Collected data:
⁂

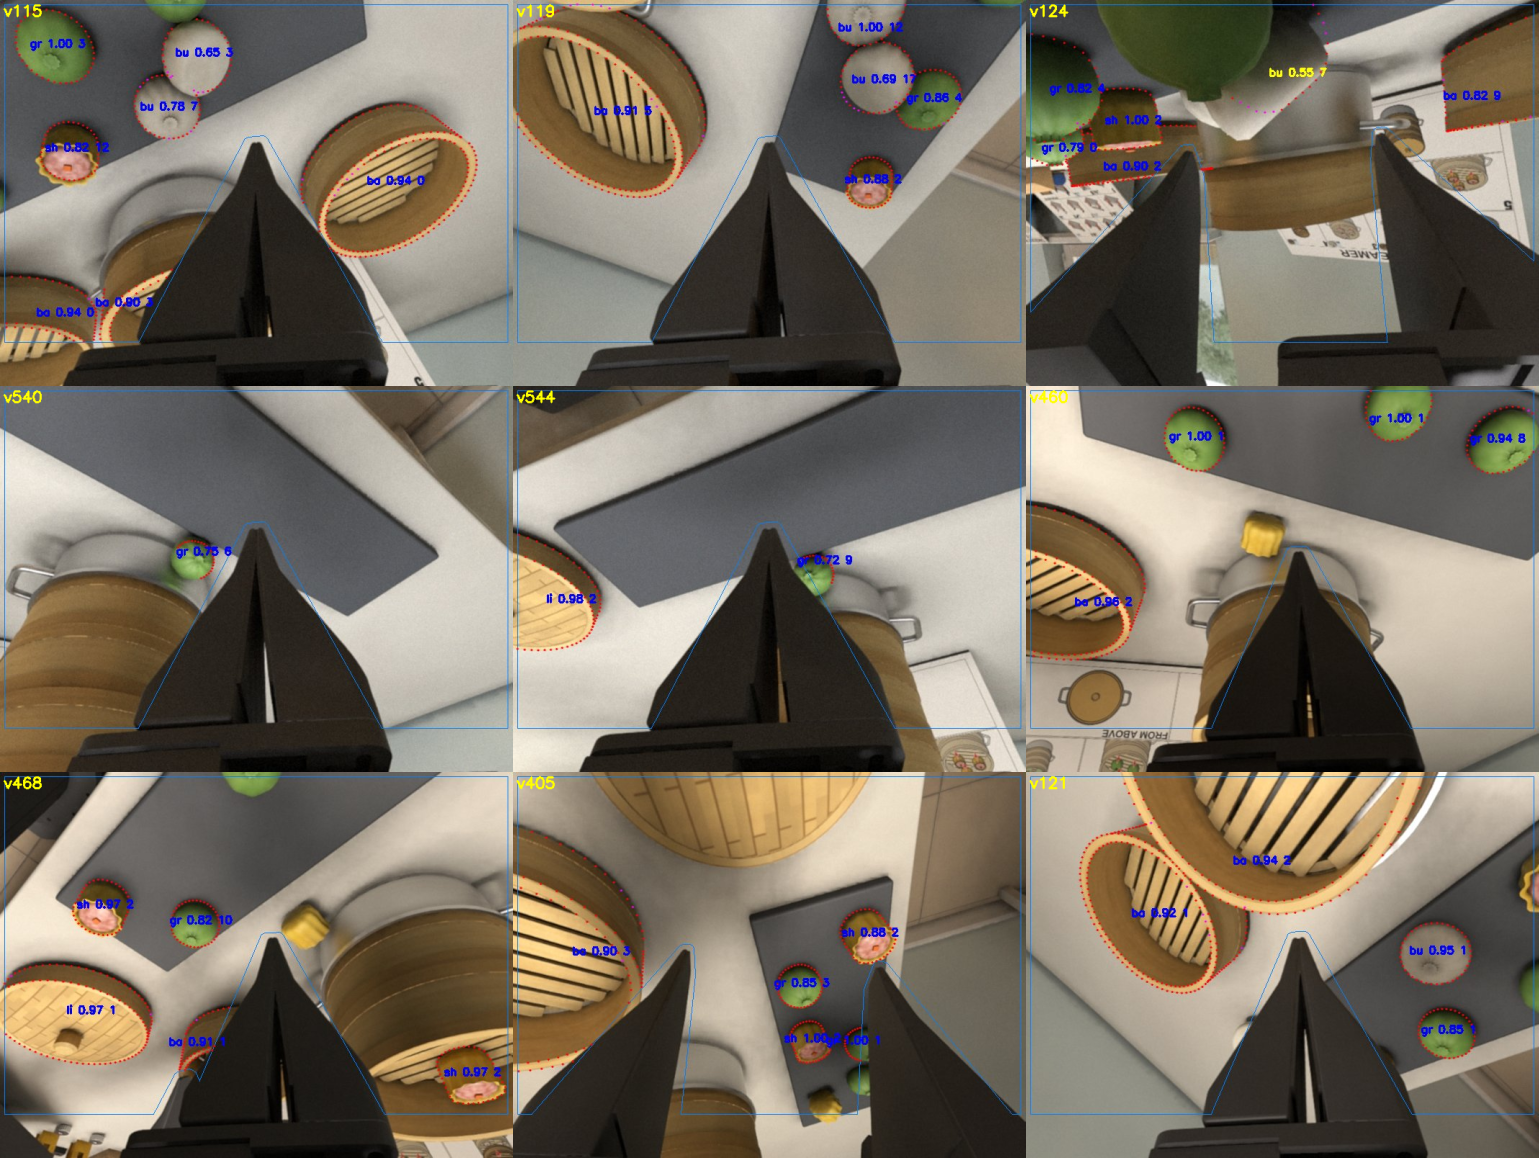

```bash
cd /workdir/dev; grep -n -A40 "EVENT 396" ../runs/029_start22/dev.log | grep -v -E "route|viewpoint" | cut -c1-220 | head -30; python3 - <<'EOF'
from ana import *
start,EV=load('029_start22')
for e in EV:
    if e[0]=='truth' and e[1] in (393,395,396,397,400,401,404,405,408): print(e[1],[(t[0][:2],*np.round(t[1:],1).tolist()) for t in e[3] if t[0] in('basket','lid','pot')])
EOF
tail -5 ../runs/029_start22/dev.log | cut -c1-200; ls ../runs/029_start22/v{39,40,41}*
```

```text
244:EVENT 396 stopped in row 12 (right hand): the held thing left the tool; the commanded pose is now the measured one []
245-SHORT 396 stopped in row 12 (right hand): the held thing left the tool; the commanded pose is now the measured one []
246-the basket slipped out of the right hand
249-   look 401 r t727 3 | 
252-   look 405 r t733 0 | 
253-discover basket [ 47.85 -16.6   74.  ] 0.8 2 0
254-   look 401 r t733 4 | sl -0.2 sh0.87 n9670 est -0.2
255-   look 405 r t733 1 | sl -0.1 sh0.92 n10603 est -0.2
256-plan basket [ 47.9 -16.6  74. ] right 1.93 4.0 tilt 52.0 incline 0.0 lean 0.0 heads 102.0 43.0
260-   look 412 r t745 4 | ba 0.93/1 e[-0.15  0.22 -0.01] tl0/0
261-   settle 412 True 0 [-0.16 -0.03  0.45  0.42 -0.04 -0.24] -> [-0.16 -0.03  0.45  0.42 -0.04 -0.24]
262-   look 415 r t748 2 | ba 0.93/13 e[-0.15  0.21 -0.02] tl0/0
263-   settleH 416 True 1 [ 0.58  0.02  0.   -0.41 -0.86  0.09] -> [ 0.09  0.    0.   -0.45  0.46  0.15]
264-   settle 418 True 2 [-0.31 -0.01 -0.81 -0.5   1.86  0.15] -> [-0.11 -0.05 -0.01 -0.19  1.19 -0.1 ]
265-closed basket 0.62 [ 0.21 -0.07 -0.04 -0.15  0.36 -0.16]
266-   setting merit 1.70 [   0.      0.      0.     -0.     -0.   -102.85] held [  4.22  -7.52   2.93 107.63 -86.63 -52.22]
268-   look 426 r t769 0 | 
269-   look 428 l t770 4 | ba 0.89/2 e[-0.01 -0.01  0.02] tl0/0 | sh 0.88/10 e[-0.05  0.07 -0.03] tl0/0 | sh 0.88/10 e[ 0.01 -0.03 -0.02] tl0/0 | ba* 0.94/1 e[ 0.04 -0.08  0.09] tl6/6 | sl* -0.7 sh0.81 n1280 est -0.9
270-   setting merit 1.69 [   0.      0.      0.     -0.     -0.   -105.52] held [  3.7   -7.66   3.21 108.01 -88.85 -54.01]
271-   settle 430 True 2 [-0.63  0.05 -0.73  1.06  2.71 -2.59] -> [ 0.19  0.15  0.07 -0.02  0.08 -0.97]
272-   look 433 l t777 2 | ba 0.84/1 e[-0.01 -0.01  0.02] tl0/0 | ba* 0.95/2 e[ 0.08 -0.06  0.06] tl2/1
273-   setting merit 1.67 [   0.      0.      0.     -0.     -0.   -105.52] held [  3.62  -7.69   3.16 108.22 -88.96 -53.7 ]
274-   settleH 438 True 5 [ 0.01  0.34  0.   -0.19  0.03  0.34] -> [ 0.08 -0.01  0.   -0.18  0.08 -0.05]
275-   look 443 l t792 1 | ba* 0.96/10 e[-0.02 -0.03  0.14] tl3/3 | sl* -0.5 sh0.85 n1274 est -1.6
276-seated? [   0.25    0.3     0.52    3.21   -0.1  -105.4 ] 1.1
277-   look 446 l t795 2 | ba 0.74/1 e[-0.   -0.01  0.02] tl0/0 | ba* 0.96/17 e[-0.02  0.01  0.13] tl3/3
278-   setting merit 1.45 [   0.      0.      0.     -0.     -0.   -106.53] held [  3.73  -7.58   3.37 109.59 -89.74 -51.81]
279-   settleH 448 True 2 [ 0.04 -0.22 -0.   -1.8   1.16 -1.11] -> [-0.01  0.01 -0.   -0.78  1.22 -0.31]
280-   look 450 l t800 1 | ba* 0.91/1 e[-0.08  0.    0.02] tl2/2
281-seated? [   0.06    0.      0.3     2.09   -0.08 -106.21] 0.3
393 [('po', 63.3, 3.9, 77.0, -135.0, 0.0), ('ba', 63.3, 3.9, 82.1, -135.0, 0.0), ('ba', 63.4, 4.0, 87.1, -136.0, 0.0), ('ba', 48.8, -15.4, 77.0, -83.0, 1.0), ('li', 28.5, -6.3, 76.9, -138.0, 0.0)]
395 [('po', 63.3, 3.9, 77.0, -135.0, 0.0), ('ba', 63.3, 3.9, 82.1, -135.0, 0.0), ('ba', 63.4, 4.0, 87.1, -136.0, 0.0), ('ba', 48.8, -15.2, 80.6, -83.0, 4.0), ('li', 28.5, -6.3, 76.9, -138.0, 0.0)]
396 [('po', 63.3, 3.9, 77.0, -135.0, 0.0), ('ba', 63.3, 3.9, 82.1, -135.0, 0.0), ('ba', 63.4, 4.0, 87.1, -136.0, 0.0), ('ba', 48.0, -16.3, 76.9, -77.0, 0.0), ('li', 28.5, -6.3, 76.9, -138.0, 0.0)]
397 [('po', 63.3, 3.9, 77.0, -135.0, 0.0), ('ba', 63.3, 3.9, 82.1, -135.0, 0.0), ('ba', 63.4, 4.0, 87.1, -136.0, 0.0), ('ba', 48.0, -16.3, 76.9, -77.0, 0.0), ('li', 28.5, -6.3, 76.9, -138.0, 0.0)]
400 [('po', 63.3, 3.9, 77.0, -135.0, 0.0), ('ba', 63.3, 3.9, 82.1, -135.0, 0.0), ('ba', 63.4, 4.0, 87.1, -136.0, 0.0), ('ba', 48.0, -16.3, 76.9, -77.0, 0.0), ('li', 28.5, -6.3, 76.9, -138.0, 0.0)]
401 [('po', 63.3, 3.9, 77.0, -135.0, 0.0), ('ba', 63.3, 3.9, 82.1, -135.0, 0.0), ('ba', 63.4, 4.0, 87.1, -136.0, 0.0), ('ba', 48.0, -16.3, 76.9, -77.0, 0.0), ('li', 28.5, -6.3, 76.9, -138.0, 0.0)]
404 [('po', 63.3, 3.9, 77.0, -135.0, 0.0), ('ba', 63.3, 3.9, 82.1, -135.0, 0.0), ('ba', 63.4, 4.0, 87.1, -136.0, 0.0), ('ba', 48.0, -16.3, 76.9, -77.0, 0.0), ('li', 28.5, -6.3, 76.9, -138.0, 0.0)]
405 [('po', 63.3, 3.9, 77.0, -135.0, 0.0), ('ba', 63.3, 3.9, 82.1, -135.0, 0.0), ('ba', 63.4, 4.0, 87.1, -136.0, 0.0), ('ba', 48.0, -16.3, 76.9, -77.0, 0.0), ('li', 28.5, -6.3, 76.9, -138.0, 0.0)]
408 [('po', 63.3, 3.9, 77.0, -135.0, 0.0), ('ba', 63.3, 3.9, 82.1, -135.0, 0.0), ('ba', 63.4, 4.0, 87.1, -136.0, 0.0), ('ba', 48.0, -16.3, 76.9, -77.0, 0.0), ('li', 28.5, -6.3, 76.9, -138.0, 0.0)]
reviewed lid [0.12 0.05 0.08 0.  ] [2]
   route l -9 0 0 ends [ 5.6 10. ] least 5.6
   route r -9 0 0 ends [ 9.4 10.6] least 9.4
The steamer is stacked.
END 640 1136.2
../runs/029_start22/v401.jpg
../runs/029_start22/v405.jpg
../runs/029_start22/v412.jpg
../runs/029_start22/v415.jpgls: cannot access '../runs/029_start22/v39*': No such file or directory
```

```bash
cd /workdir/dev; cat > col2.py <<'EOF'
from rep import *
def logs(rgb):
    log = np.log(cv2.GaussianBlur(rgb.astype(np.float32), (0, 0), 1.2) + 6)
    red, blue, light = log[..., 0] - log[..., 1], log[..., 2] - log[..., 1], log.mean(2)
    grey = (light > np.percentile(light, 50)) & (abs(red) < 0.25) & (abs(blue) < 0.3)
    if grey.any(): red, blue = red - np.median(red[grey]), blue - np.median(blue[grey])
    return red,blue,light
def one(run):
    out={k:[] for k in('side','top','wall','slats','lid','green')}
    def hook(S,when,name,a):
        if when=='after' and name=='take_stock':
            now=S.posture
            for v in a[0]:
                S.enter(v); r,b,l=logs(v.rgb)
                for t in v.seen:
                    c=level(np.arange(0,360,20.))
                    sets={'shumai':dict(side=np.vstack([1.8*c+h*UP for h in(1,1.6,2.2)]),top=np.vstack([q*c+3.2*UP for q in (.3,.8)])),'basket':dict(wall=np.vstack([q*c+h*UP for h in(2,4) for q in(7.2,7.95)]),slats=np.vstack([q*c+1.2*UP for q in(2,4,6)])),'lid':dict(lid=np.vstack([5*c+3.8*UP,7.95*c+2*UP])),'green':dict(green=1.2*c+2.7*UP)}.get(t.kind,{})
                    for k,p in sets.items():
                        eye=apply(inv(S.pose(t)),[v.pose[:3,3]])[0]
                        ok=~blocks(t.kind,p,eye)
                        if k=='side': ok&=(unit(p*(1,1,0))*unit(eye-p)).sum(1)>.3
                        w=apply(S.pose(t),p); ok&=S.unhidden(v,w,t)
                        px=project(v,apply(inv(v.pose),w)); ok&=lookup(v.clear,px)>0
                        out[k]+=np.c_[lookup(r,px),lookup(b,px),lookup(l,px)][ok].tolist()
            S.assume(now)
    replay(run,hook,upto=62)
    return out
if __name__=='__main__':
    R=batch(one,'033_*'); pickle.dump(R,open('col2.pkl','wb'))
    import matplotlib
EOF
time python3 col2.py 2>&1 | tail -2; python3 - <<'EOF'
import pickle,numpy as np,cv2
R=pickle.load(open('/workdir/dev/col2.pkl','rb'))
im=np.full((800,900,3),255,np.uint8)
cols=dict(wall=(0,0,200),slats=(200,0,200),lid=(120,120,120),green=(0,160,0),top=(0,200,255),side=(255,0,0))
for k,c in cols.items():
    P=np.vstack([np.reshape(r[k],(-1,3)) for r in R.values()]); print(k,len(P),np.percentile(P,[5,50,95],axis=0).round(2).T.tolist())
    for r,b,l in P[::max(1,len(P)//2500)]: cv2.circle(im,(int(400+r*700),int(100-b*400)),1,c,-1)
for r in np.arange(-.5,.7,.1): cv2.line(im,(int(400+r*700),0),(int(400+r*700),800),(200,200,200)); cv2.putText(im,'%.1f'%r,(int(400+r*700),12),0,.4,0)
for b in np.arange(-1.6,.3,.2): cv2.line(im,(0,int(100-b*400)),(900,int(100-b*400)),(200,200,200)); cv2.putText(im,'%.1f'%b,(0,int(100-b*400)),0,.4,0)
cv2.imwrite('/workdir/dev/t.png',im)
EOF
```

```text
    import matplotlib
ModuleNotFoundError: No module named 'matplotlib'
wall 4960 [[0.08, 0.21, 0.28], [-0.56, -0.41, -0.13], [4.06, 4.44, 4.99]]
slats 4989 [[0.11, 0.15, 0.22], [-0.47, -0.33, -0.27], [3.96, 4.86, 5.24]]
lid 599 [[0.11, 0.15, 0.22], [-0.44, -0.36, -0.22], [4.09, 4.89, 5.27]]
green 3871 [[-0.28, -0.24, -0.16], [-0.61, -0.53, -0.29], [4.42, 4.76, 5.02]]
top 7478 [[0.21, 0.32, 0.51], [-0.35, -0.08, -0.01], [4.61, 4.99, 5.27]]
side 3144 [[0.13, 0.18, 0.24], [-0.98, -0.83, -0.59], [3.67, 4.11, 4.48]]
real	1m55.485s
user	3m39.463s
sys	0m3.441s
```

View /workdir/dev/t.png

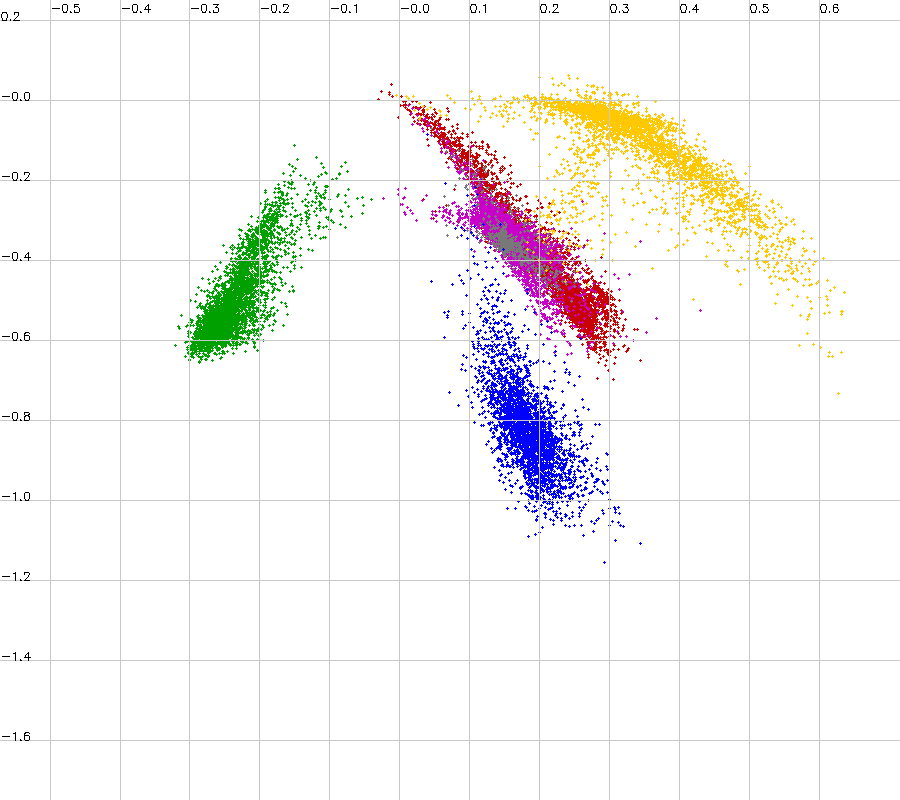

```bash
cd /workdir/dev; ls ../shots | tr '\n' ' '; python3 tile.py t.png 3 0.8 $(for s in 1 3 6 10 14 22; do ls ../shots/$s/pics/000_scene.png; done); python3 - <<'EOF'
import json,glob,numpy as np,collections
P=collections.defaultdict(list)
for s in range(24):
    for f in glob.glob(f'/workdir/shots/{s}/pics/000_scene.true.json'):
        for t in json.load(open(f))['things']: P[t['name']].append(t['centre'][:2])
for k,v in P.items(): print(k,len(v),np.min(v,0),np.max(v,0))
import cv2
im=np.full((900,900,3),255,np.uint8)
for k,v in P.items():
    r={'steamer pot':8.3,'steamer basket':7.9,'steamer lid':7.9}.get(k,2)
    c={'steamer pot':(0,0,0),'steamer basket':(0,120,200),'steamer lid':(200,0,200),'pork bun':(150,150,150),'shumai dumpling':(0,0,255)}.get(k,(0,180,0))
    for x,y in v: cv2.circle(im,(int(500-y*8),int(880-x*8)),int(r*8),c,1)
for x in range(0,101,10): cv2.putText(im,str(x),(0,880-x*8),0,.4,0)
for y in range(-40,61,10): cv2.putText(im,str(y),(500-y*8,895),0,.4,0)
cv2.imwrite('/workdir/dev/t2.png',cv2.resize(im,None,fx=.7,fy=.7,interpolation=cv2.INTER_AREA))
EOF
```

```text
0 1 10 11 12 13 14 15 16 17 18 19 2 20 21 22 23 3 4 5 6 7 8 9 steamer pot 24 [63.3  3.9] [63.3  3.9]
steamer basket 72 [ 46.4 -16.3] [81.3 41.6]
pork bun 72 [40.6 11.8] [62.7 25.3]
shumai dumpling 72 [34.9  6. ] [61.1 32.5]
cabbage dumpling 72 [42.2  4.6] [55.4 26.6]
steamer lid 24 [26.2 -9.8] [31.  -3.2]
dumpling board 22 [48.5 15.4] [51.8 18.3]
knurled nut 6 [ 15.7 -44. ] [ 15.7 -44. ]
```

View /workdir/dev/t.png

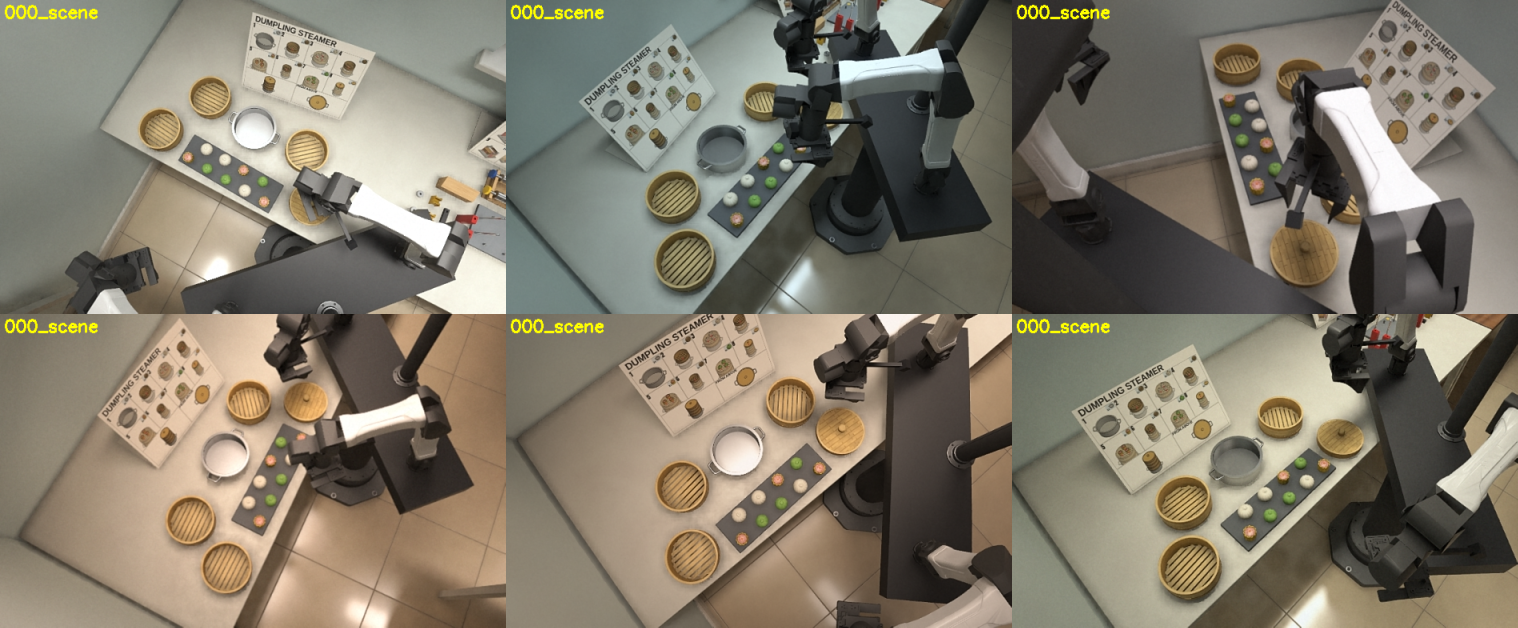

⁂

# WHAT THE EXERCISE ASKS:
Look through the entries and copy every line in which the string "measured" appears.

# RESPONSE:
244:EVENT 396 stopped in row 12 (right hand): the held thing left the tool; the commanded pose is now the measured one []
245-SHORT 396 stopped in row 12 (right hand): the held thing left the tool; the commanded pose is now the measured one []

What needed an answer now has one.